Antonian Edward, Peters Gareth W, Chantler Michael
School of Mathematics and Computer Science, Heriot-Watt University, Edinburgh, United Kingdom.
Department of Statistics and Applied Probability, University of California Santa Barbara, Santa Barbara, California, United States of America.
PLoS One. 2025 May 30;20(5):e0324087. doi: 10.1371/journal.pone.0324087. eCollection 2025.

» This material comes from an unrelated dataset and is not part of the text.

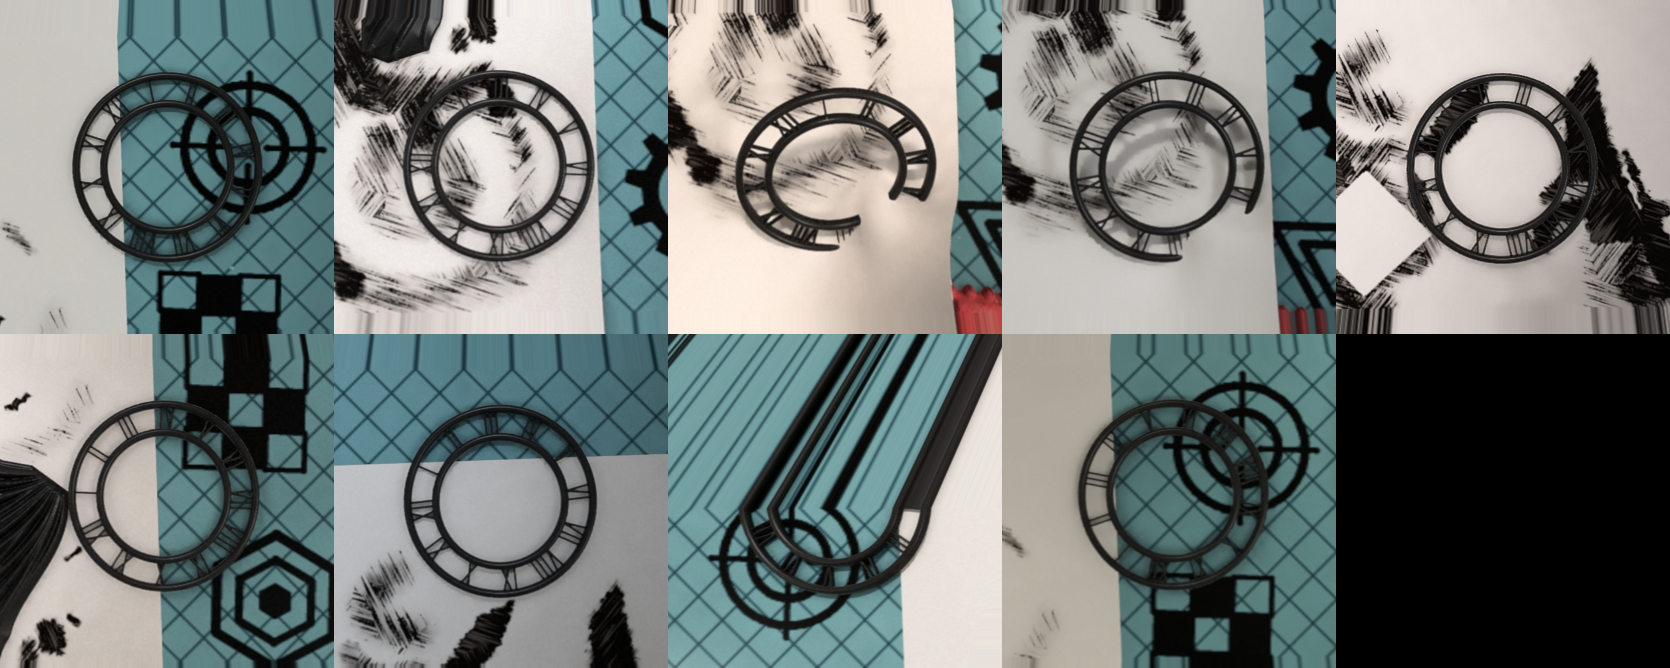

In this paper, we study a class of non-parametric regression models for predicting graph signals [Formula: see text] as a function of explanatory variables [Formula: see text]. Recently, Kernel Graph Regression (KGR) and Gaussian Processes over Graph (GPoG) have emerged as promising techniques for this task. The goal of this paper is to examine several extensions to KGR/GPoG, with the aim of generalising them a wider variety of data scenarios. The first extension we consider is the case of graph signals that have only been partially recorded, meaning a subset of their elements is missing at observation time. Next, we examine the statistical effect of correlated prediction error and propose a method for Generalized Least Squares (GLS) on graphs. In particular, we examine Autoregressive AR(1) vector autoregressive processes, which are commonly found in time-series applications. Finally, we use the Laplace approximation to determine a lower bound for the out-of-sample prediction error and derive a scalable expression for the marginal variance of each prediction. These methods are tested on both real and synthetic data, with the former taken from a network of air quality monitoring stations across California. We find evidence that the generalised GLS-KGR algorithm is well-suited to such time-series applications, outperforming several standard techniques on this dataset.
在本文中,我们研究了一类用于将图信号[公式:见原文]作为解释变量[公式:见原文]的函数进行预测的非参数回归模型。最近,核图回归(KGR)和图上的高斯过程(GPoG)已成为完成此任务的有前景的技术。本文的目标是研究对KGR/GPoG的几种扩展,目的是将它们推广到更广泛的数据场景。我们考虑的第一个扩展是仅部分记录的图信号的情况,这意味着在观测时其元素的一个子集缺失。接下来,我们研究相关预测误差的统计效应,并提出一种图上广义最小二乘法(GLS)。特别地,我们研究自回归AR(1)向量自回归过程,其在时间序列应用中很常见。最后,我们使用拉普拉斯近似来确定样本外预测误差的下界,并推导每个预测的边际方差的可扩展表达式。这些方法在真实数据和合成数据上都进行了测试,前者取自加利福尼亚州空气质量监测站的网络。我们发现有证据表明广义GLS-KGR算法非常适合此类时间序列应用,在此数据集上优于几种标准技术。